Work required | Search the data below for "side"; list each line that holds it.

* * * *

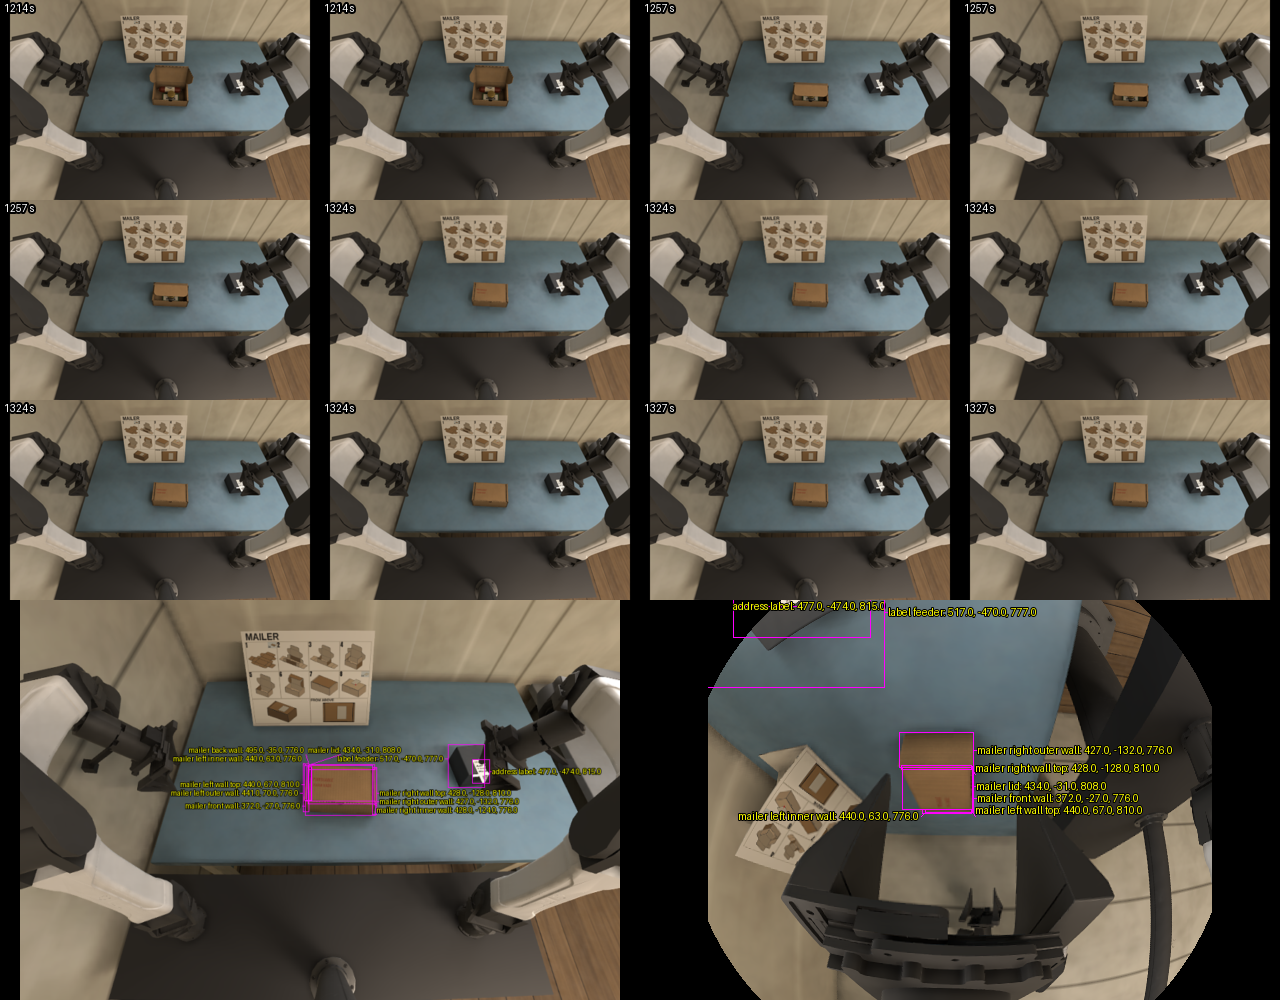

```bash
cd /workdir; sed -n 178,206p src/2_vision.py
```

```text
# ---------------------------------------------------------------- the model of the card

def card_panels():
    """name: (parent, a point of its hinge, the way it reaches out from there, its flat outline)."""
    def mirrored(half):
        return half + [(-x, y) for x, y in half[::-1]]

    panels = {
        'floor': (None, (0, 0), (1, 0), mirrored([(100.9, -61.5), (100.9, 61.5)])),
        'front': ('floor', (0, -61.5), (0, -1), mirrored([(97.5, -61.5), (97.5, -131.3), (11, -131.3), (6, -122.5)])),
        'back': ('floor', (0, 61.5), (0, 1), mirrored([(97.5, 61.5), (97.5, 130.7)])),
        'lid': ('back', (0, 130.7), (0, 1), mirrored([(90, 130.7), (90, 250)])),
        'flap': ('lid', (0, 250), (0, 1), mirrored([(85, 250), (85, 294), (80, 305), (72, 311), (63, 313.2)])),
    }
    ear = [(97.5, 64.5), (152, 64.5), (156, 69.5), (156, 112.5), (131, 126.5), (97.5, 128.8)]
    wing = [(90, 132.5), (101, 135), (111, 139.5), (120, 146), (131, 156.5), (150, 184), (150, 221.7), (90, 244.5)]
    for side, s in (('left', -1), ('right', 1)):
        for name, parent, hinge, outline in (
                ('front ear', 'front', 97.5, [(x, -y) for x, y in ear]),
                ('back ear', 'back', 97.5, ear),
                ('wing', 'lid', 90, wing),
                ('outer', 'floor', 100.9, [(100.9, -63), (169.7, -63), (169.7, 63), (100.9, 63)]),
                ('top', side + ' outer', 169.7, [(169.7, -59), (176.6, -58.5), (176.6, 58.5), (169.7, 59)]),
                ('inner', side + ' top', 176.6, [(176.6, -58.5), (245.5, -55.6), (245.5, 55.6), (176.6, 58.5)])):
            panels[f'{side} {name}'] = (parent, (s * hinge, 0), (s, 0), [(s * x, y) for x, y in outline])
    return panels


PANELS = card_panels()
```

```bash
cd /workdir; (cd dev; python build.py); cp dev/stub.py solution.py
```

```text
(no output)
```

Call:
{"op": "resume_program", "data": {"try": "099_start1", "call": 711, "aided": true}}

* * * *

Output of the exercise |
    for side, s in (('left', -1), ('right', 1)):
                ('top', side + ' outer', 169.7, [(169.7, -59), (176.6, -58.5), (176.6, 58.5), (169.7, 59)]),
                ('inner', side + ' top', 176.6, [(176.6, -58.5), (245.5, -55.6), (245.5, 55.6), (176.6, 58.5)])):
            panels[f'{side} {name}'] = (parent, (s * hinge, 0), (s, 0), [(s * x, y) for x, y in outline])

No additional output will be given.